Friday, January 16, 2009

Gettin' on the Space Station Program

In January 1987, I was a Contracts Manager for Boeing Computer Services, a division of The Boeing Company. I had just been pulled from the commercial contracts side of the house to the Government contracts section, because I had Government contract experience, and the company needed someone to manage the contract for a new project we had just won with the Army at Ft. McPherson, Georgia. Two weeks after I started that project, the contract award was protested by an unsuccessful bidder, and to our shock, the Army cancelled the contract.

As I was preparing to leave Atlanta to return to Washington, I got a call from my director.

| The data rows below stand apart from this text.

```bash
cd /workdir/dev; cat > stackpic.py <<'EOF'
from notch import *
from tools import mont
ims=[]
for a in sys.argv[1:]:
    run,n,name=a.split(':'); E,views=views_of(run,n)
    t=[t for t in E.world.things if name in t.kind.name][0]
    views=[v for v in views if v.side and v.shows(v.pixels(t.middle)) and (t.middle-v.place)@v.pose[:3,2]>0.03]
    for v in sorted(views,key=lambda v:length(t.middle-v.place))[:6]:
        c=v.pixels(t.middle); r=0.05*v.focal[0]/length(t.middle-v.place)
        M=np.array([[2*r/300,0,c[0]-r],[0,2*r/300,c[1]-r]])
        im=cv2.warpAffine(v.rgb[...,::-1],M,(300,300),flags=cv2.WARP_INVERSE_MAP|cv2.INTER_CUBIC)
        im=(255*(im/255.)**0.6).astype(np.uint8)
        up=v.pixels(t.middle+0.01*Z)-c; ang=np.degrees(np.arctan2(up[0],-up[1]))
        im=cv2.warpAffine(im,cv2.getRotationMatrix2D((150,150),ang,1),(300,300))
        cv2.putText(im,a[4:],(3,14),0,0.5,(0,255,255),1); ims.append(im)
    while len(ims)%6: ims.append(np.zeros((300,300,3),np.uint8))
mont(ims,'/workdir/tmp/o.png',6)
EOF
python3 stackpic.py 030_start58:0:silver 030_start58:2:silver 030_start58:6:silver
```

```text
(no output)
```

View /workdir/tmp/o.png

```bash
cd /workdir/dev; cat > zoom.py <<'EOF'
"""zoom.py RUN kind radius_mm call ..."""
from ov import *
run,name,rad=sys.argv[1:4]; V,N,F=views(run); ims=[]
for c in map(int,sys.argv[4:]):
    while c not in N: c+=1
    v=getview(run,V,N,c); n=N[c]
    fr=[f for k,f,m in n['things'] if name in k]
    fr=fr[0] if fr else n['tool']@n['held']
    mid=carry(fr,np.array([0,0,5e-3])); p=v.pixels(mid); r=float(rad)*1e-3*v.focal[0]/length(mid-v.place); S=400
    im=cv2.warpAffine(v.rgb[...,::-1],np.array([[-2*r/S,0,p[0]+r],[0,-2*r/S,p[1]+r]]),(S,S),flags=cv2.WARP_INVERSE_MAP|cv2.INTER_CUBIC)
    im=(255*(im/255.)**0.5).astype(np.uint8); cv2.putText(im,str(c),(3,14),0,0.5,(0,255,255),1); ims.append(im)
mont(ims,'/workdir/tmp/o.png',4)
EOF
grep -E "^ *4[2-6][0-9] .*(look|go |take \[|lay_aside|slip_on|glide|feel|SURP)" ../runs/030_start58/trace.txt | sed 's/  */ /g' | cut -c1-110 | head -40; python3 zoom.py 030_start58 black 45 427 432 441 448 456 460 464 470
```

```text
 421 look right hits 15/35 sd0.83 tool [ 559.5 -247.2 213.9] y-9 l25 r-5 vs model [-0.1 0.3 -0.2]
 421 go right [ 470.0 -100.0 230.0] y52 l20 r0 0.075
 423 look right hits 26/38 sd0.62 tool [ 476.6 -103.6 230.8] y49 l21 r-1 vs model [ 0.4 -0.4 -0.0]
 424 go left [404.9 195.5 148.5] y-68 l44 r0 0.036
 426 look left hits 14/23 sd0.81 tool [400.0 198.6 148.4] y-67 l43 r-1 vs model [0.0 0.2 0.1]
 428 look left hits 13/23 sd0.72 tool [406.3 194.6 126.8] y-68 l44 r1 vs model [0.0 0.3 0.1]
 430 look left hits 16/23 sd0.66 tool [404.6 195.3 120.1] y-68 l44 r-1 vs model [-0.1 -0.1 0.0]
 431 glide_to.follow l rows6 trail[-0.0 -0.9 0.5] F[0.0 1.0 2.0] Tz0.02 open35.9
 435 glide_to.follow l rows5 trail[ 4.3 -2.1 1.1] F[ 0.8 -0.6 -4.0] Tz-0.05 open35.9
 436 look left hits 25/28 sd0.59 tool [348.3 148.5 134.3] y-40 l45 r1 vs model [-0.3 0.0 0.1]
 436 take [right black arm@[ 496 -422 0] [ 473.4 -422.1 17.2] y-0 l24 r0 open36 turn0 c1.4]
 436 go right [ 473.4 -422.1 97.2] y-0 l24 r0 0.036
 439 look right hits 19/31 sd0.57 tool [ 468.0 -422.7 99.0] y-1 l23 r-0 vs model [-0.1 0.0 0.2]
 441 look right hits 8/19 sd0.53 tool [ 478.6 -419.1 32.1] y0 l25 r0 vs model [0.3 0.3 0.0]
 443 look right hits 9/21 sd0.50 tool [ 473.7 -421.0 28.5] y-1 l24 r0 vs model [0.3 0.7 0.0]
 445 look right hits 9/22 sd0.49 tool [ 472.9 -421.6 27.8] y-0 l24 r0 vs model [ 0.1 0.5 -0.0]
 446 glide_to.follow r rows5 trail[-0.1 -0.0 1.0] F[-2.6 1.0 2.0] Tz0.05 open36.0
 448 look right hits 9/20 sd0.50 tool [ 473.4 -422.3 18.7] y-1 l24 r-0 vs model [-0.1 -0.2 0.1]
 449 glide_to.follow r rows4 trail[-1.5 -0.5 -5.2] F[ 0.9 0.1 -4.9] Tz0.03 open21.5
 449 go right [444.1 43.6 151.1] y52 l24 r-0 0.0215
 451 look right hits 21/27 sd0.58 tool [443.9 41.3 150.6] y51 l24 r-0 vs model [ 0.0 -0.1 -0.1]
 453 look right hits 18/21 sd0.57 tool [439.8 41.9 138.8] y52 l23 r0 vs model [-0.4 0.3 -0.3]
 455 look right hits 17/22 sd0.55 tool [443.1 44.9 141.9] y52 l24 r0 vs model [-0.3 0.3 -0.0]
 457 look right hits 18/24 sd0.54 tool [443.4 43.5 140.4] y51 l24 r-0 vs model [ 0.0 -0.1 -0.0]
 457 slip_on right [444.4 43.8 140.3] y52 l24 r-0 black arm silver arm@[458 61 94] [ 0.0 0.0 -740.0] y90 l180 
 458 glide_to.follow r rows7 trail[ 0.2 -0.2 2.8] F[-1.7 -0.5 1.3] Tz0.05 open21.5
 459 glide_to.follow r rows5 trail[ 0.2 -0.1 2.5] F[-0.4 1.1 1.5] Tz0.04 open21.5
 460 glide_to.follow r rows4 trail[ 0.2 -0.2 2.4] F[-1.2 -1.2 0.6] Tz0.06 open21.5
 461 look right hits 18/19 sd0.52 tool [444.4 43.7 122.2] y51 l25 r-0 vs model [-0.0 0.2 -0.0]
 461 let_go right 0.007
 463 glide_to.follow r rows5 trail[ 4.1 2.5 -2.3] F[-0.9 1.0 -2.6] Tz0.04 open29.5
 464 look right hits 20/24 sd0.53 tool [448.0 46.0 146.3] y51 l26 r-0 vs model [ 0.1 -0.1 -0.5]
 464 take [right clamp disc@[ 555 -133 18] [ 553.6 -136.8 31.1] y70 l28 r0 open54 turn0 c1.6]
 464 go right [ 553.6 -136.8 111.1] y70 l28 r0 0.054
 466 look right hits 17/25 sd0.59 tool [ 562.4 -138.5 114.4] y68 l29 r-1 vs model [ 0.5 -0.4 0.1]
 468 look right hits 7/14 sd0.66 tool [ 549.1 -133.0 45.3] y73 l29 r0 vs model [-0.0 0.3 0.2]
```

I was ordered to fly to Houston and go to Johnson Space Center, where we were being awarded a contract with NASA for the Space Station Freedom Technical and Management Information System (TMIS). I was to be the contract manager for this $350 million, 8-year project! I couldn't believe it...I was part of the space program! -- and totally without any effort on my part.

TMIS was NASA's way of bringing all the technical and design documents for the budding Space Station Freedom, no matter where in the country they were produced, into one system. This was before the Internet was accessible commercially, before there were common document formats. TMIS gave NASA the first capability to transmit and share rich-content documents across NASA centers. We were also implementing what was at the time one of the largest Oracle databases ever designed - several terabytes (which is pretty small by today's standards).

I was on the program for more than two years. My office was right across the parking lot from the Space Station Program office. I really enjoyed being able to say I was part of the program. Things got messy in 1989 when I became aware of some improper behavior by a NASA manager. I got drawn into a whistle-blowing situation and ended up being taken off of the program. I left Boeing a month later. And ultimately, Freedom never flew, although many of its design ideas were eventually used by the International Space Station program.

I found this TMIS paperweight on eBay in 2006, celebrating the completion of the Preliminary Design Review for the system.